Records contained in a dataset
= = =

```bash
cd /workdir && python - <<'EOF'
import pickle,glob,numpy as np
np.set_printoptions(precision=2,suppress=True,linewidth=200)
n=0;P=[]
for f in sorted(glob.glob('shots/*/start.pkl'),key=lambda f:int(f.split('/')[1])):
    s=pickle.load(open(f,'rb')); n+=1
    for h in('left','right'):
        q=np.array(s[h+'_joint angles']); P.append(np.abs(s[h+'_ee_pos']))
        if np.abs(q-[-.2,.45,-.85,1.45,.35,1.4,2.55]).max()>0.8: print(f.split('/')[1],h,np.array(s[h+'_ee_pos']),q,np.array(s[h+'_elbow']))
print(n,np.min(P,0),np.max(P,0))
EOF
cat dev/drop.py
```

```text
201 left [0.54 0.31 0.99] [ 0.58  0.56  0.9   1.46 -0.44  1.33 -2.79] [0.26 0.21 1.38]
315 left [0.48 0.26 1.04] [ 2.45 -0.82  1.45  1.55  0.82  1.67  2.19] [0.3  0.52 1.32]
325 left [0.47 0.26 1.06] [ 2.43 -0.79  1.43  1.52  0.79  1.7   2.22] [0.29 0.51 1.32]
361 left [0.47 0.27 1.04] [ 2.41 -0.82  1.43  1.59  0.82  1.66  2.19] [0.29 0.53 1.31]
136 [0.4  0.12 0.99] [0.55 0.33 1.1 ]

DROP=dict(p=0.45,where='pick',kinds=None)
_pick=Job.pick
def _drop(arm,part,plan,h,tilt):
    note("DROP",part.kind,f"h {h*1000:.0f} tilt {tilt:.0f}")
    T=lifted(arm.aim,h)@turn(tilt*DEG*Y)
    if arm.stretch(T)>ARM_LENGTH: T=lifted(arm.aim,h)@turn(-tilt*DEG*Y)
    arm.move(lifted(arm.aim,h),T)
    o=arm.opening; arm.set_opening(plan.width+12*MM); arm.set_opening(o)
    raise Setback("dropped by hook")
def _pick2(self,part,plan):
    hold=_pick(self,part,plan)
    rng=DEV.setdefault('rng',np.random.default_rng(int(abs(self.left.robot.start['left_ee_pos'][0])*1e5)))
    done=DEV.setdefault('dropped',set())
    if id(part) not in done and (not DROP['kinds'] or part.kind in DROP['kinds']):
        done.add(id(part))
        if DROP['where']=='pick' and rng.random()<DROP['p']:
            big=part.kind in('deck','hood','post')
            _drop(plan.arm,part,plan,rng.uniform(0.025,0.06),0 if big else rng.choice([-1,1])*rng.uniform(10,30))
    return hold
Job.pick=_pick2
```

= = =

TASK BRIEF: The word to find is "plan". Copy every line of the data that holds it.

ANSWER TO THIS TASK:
def _drop(arm,part,plan,h,tilt):
    o=arm.opening; arm.set_opening(plan.width+12*MM); arm.set_opening(o)
def _pick2(self,part,plan):
    hold=_pick(self,part,plan)
            _drop(plan.arm,part,plan,rng.uniform(0.025,0.06),0 if big else rng.choice([-1,1])*rng.uniform(10,30))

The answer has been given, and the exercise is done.